Mary Christmas

Tanner, Henry Ossawa, 1859-1937

This morning as I drove across Los Angeles from the east side to work and school on the west, I saw something that made my heart break. Underneath the Silverlake exit overpass were two street sweeping vehicles along with a smattering of police cars. They were there to “clean out” the homeless encampments. As we drove by my empathy and post-election tender heart just about exploded. How can we treat people like animals, devalue other humans and not see them as equals in need of all the things we need? All people, even those who are bent on harm or seem so different from ourselves need care and love and dignity, especially those who are marginalized and vulnerable in the communities in which we find ourselves. Our care for the marginalized is often highlighted during the holiday season. As a culture, we become more attuned to stories that highlight those who are most vulnerable in our communities and contexts. In reflecting on this, I wonder if this focus has to do with the narratives that surround the stories told at this time? Whether it’s the sustaining of supplies in the Maccabee’s narrative which Hanukkah celebrates, or the Turkish Saint Nicholas who left presents of dowries for young women so that they would not be sold into prostitution or even the genealogy of Christ that is filled with women and men who live on the margins of society and who is the son of poor and marginalized refugees who have to hide out in a hostile foreign land, one that once held their relatives in slavery and captivity, to escape their government and king’s persecution and execution of small children.

Mary, the final woman in Christ’s genealogy, and his mother is one of two marginalized characters featured in this week’s Advent lectionary text.

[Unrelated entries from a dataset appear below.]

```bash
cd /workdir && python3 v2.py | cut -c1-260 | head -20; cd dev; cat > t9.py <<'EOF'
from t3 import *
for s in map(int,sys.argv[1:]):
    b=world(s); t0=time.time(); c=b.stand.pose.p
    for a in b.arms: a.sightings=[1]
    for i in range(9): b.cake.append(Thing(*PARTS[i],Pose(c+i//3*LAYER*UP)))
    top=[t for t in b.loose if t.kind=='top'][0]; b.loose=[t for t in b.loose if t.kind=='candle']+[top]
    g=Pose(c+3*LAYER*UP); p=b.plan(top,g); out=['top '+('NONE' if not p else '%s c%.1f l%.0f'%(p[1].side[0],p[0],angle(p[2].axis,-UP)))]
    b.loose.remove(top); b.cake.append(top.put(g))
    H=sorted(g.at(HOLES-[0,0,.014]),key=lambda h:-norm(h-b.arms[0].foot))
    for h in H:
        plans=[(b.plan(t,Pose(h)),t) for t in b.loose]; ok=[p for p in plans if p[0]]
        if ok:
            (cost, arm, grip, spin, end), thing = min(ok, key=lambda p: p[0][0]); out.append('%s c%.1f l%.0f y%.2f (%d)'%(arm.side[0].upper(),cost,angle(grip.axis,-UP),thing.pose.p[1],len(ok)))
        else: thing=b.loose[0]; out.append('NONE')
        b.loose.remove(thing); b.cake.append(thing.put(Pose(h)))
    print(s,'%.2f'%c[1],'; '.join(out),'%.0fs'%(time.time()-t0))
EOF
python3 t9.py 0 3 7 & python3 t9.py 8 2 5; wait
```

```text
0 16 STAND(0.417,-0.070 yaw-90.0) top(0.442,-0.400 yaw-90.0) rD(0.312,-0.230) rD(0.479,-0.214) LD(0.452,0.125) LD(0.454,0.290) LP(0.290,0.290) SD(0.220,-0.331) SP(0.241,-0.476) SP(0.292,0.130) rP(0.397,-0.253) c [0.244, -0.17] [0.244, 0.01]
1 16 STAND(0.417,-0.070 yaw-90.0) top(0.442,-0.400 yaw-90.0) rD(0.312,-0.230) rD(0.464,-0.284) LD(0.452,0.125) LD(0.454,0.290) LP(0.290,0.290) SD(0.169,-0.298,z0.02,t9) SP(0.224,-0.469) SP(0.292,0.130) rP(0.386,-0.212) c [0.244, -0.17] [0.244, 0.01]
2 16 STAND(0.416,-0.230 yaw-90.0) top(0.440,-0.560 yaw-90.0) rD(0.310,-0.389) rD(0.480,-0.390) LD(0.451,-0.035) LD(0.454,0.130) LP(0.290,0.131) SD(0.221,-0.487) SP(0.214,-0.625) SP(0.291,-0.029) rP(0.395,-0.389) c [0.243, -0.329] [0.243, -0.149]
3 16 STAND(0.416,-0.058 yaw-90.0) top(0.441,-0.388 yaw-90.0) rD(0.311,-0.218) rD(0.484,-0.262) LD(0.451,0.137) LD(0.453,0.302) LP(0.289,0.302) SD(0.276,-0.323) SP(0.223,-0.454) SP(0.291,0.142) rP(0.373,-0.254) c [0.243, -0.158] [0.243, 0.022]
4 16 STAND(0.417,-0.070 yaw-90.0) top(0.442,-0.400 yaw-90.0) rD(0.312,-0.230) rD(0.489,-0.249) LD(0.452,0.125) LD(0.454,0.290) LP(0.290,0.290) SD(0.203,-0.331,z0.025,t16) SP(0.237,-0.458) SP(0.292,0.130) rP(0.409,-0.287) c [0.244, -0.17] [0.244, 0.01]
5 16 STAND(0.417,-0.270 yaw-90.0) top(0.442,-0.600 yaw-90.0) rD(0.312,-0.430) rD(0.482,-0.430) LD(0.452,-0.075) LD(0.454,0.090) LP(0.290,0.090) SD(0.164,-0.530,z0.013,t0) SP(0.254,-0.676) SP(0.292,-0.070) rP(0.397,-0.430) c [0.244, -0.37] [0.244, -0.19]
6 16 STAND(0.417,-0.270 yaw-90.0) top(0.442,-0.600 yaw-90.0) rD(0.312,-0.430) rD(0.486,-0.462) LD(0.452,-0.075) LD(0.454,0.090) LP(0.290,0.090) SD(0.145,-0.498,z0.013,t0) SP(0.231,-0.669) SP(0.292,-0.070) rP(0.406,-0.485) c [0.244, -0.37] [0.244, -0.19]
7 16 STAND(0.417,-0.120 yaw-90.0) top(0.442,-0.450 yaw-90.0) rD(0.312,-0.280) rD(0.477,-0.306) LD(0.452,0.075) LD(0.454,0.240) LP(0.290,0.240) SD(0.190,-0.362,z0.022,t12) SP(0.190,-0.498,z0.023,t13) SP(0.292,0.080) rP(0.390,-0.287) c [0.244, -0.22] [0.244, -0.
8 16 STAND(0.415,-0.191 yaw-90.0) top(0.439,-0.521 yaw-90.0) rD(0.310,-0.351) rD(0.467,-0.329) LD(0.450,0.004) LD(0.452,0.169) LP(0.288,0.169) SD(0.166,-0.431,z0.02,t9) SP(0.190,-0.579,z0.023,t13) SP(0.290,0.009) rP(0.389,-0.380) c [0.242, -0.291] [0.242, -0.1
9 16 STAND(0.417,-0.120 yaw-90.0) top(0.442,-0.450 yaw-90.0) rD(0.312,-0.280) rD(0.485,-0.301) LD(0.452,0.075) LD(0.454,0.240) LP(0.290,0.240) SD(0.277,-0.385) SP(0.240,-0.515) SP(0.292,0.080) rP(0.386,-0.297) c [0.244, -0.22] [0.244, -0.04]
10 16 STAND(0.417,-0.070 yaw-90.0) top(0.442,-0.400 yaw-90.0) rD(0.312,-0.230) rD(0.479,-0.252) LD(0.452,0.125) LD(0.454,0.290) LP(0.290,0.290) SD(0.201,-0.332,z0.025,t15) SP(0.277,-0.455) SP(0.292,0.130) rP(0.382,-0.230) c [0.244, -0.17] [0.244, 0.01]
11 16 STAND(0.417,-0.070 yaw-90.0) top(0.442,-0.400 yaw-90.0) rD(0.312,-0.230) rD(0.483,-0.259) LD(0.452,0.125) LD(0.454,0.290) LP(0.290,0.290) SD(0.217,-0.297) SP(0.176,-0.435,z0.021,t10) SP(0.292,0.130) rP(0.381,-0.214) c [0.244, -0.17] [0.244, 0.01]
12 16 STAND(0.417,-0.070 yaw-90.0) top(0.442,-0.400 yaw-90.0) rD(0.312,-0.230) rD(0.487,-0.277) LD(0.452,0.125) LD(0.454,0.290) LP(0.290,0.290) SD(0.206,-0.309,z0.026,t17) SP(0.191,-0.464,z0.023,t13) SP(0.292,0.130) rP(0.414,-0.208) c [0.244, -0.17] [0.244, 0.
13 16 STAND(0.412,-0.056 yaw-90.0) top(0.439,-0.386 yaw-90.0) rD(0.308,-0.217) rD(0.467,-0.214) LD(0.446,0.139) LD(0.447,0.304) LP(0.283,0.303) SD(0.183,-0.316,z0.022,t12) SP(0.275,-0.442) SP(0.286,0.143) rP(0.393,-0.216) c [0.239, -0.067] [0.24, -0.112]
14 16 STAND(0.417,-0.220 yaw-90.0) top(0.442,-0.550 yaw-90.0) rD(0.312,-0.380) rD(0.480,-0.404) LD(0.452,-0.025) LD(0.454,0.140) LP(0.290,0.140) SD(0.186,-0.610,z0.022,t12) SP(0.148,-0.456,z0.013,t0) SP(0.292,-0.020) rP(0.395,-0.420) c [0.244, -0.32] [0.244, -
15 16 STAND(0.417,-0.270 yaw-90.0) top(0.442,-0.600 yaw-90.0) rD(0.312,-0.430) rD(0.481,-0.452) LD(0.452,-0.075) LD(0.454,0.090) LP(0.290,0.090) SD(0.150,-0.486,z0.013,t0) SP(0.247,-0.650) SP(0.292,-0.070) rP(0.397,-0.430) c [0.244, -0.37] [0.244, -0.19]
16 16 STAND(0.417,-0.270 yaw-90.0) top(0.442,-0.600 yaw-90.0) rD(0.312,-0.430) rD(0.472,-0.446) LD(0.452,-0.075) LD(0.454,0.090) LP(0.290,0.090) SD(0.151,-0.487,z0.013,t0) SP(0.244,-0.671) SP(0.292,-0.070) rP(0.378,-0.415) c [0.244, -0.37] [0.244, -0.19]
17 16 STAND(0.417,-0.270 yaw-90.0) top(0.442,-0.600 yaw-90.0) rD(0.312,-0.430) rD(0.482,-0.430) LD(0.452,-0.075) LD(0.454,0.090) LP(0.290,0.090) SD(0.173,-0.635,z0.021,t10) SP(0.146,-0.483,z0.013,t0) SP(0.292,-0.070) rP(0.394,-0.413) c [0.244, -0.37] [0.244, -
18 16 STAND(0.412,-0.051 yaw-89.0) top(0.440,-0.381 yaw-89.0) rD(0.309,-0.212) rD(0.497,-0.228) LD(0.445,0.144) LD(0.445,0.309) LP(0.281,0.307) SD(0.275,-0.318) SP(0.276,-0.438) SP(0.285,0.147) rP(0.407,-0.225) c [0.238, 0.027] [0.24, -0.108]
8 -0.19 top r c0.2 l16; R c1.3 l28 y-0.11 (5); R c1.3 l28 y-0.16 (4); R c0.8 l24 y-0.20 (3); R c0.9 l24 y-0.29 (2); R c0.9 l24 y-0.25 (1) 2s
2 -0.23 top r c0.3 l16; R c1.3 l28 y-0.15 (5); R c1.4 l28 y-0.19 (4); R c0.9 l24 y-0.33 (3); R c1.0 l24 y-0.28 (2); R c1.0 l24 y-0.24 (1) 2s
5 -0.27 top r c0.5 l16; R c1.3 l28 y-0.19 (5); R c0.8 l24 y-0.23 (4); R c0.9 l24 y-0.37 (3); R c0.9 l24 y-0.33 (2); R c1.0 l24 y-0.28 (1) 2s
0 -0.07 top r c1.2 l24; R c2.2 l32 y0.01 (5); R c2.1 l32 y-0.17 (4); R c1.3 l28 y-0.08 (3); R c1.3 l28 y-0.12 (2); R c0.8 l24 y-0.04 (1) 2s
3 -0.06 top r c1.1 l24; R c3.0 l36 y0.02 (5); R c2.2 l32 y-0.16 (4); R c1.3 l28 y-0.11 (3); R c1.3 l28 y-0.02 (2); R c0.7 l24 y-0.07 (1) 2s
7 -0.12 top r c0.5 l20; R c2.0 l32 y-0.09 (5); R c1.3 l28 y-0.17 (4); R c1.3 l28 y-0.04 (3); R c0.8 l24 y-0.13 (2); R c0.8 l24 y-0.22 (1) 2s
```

The text’s focus is Mary’s unexpected pregnancy and the struggle it offered to Joseph. Both Mary and Joseph are marginalized people. They are poor and part of an ethnic/religious culture that is seen as the center of all their government’s problems and scapegoat for all the mounting tensions perceived and actual (sound familiar?). So, like all marginalized people, they are trying to find a means to survive and maybe find a pocket of joy. Mary then becomes pregnant and her  marginality grows. Joseph, while filled with various emotions, seeks to offer her what care and dignity he can by not highlighting Mary’s “moral failure” of pregnancy. He will quietly leave her to an uncertain future. And this is where the angel steps in and we are supposed to rejoice. And we do.  But we are supposed to listen and see as well. Much like the tale of the Good Samaritan, we often place ourselves as the Joseph character instead of the Mary, and in doing so fail to hear the empathetic call of Mary.

These sacred stories that are so familiar to many of us may have lost their power to impact us viscerally and remind us of the histories of abusive powers and those who were at risk. They speak to the need for care and love of those who are marginalized today. For in their company and from their low space comes the one who transforms, who breaks forth and brings a transformational new way of being and seeing. From the margins comes an apocalypse (a disclosure of knowledge or revelation) that will completely transform the way we engage with the world. What the Biblical text speaks so loudly but is rarely heard is the deep seeded truth that from the least of these comes the blessings. When those who are orphaned, widowed, or "other" in your context are cared for, God is in your midst. Though the arch of the universe bends towards justice, we must be the hands and feet of that bending justice.